その1:「俺の名前は『澄野 拓海』。コイツは弟のタクヤ(48)」タクヤ「ウッス。よろしくッス」
その2:拓海「戦うことが罪だっていうなら! 俺が背負ってやる!」
その3:カルア「たっくん。その女の子たちは?」

 まだハーメルンは最終防衛学園が未開拓だから、皆もどんどん投稿して欲しいけれど100通りのエンディング見るのが大変そうな


126時間目:はい! いつもの!

 調子が出ない。と言うことで、赤松は早々に練習を切り上げて、最原達と共に地下1階へと来ていた。本を読む気分でも無かったので、AVルームへと訪れると、多数の生徒が詰めかけていた。そのメンツの中にいた王馬が喜びながら、駆け寄って来た。

 

「最原ちゃーん! 俺達、今から上映会やるんだけど、一緒に見て行かない?」

「なんの映画見るんだよ?」

 

 最原の代りに入間が答えた。すると、王馬に負けず劣らずのテンションで白銀がパッケージをブンブンと振っていた。

 

「見てよ! イルブリードだよ! あの、局所的有名作品だよ!」

「聞いたこと無いんだけど……」

 

 同行していた赤松も困り顔をしていたが、隣にいた入間はちょっと引いていた。最原も嫌そうな顔をしていた。こんなイカれた上映会に参加しているメンバーを確認するべく周囲を見渡した。

 

「最原君達も一緒に見ようよ! ゴン太。こうして、皆で一緒に何かをするなんて初めてだから、とっても楽しみなんだ! 王馬君! 誘ってくれて、ありがとう!」

 

 心の底から嬉しそうに笑うゴン太の笑顔があまりに眩しかった。最原が王馬の肩を叩いて、首を横に振っていた。そりゃ酷いよ。と。

 

「最原ちゃん。大切なのは皆でやることだよ。痛みも、傷も。皆となら思い出に変えていけるから!」

「コレ。見るのに、そんな決意が必要なモンなのか?」

 

 不穏に思った入間がパッケージを見ている傍ら、赤松は意外な人物が出席していることに驚いていた。

 

「真宮寺君もこういうのを見るんだ」

「僕はこういうのを見ないと思っていた? そんなことは無いヨ。ホラー映画の元になっている話は民俗学も多い。特に、この映画は主演女優が自ら恐怖体験の理解を深めるために現地のいわくつきの場所にまで足を運んでいるというからネ。
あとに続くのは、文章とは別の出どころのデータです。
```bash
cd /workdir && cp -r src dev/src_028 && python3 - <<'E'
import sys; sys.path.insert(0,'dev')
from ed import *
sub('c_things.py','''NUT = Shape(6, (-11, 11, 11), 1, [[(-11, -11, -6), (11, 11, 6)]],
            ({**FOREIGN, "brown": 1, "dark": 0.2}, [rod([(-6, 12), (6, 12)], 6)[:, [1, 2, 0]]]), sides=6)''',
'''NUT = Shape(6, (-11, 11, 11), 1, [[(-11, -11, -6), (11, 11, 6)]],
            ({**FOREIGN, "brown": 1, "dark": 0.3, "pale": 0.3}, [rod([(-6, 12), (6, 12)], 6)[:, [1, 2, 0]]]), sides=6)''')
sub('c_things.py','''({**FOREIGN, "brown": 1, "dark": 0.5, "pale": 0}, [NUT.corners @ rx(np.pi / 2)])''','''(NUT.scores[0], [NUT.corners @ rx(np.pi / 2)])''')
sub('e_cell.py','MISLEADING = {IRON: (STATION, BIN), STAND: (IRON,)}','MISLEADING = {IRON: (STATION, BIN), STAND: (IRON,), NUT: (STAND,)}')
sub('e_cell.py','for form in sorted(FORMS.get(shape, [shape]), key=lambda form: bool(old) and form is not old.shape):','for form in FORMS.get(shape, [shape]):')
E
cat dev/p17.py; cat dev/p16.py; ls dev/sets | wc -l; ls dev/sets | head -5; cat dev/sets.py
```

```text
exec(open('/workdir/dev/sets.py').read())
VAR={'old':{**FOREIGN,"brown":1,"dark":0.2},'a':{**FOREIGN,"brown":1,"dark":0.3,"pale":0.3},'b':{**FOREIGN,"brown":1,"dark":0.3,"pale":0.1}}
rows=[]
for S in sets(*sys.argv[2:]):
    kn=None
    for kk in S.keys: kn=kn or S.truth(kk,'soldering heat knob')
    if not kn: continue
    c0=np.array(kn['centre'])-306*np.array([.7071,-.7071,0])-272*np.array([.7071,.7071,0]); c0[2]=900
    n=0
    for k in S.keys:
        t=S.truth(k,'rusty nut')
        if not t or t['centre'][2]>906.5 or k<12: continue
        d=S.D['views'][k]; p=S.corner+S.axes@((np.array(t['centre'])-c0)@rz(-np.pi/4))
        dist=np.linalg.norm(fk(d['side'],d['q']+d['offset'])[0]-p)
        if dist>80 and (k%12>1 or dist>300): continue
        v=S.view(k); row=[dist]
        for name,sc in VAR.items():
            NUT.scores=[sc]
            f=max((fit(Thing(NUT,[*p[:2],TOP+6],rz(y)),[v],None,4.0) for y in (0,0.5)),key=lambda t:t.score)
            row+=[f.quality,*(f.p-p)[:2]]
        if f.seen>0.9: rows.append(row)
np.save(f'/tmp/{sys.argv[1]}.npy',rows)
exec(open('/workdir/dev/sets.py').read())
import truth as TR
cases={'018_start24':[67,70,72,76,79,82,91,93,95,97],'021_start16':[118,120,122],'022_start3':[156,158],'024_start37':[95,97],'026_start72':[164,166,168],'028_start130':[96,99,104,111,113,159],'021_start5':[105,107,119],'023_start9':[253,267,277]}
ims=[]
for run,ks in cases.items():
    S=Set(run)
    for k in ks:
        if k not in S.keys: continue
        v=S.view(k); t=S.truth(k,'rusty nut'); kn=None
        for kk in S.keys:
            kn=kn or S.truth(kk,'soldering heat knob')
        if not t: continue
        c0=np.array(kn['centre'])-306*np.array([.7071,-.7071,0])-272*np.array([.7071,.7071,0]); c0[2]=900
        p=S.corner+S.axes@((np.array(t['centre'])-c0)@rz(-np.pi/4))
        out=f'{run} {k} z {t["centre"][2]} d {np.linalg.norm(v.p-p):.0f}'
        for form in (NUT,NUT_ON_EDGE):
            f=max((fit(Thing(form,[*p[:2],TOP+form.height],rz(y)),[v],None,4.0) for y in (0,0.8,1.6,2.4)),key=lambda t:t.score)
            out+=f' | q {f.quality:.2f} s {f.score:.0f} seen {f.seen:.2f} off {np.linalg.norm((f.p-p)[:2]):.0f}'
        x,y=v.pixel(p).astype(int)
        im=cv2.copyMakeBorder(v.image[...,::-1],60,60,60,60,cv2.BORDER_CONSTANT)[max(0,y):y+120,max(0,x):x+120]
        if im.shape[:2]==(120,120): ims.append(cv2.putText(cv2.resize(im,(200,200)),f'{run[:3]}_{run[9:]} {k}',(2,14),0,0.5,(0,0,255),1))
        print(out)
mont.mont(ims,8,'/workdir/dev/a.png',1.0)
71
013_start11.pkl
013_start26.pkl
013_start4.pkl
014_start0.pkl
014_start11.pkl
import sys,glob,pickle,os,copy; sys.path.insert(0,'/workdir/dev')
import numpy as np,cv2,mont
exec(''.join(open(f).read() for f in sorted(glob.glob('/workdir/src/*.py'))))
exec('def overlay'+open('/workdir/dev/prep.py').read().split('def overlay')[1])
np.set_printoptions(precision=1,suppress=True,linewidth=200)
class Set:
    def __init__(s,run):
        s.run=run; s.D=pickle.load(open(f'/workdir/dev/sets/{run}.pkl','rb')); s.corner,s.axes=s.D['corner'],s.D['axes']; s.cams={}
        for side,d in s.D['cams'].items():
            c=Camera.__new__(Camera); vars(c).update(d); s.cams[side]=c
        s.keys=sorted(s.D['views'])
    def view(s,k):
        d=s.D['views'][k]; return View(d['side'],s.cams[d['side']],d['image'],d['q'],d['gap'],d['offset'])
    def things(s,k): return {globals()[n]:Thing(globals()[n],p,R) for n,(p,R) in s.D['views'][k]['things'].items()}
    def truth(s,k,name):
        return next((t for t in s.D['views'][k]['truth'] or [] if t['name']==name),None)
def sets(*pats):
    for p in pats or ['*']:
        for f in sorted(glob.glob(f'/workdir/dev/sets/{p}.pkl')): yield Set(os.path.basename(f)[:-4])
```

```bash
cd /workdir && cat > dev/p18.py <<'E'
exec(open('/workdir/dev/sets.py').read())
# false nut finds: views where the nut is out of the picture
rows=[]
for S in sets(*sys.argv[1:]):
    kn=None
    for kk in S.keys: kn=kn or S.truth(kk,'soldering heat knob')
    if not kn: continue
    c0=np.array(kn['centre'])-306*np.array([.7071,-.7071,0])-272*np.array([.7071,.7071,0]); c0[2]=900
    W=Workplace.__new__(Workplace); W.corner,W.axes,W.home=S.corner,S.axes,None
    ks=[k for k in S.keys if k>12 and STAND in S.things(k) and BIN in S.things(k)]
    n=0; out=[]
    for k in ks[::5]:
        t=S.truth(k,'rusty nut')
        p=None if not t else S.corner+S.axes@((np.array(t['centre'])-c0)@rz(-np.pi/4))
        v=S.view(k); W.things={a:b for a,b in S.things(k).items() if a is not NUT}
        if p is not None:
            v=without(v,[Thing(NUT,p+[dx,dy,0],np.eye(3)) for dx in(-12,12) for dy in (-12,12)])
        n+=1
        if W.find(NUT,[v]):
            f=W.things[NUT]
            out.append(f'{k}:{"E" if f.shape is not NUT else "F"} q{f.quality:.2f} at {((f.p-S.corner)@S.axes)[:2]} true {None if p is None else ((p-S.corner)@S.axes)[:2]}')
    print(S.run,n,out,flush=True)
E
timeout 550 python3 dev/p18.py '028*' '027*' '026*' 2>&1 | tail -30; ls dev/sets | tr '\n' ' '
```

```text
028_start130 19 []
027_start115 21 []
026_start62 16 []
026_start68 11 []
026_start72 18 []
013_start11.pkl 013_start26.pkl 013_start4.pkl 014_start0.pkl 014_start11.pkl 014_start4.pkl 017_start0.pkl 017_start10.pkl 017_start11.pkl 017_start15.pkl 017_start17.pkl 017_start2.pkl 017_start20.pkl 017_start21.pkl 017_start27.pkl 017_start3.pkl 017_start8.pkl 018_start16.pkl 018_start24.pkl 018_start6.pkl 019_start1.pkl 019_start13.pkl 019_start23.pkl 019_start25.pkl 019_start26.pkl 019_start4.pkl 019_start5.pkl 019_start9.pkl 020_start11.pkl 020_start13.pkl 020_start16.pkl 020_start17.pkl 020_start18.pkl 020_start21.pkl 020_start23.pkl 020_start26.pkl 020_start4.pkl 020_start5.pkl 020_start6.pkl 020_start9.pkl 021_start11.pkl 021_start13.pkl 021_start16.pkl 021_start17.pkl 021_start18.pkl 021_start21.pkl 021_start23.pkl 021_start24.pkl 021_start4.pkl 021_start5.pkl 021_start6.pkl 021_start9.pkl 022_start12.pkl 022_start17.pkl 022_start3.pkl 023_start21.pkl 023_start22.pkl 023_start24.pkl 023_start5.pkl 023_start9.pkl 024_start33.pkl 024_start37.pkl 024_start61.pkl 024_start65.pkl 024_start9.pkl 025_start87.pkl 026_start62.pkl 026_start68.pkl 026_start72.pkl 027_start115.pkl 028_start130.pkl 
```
とても興味深いヨ!」

「なぁ、コレの元ネタってゲームじゃねぇのか?」

 

 ぶっ飛んでいる入間でさえ正気に戻るレベルなのだから『-×-』がプラスになるという、計算式の存在は認めざるを得ないだろう。

 

「ゲームでも現地に取材に行くことも多いし、これはその一環だよ! 実写映画なんて、クオリティの低い俳優未満の何かがお遊戯会やっているだけだと思っていたけれど、これは全然違うからね! 最近は面白い物も増えているけれど!!!」

 

 オタク特有の熱量とマシンガントークは全員を引かせるには十分すぎる物だったし、申し訳程度に付け足した補足はさておき、ここまで推されたら気になるのも人情だった。

 

「そんなに言うなら、ちょっと見てみようかな」

「何、言ってんの!?」

 

 赤松が割とノリノリだったので、入間が悲鳴を上げていた。王馬が驚いた素振りを見せていた。

 

「アレ? 入間ちゃん。こういうの好きじゃないの?」

「やめろよぅ。私はディズニーとかジブリみたいな優しい話が好きなんだよぉ。バカ松、行こうぜ」

 

 入間が摂取していたであろう優しさは、普段の言動には皆目見当たらないが、意外と芯の部分は乙女なのかもしれない。ただ、赤松は触発されたらしく。

 

「え。私は見て行くけれど。じゃあ、入間さんとは一旦ここでお別れに」

「研究所(ラボ)ねぇから、籠れないだろうがぁああ!! お前以外の誰が構ってくれるんだよ!!」

「えー……」

 

 恥も外聞も捨てた渾身の懇願だったが、それでもなお。赤松は動きそうになかった。なので、仕方なく入間も同席することになり、連帯的に最原も一緒に上映会に参加することになった。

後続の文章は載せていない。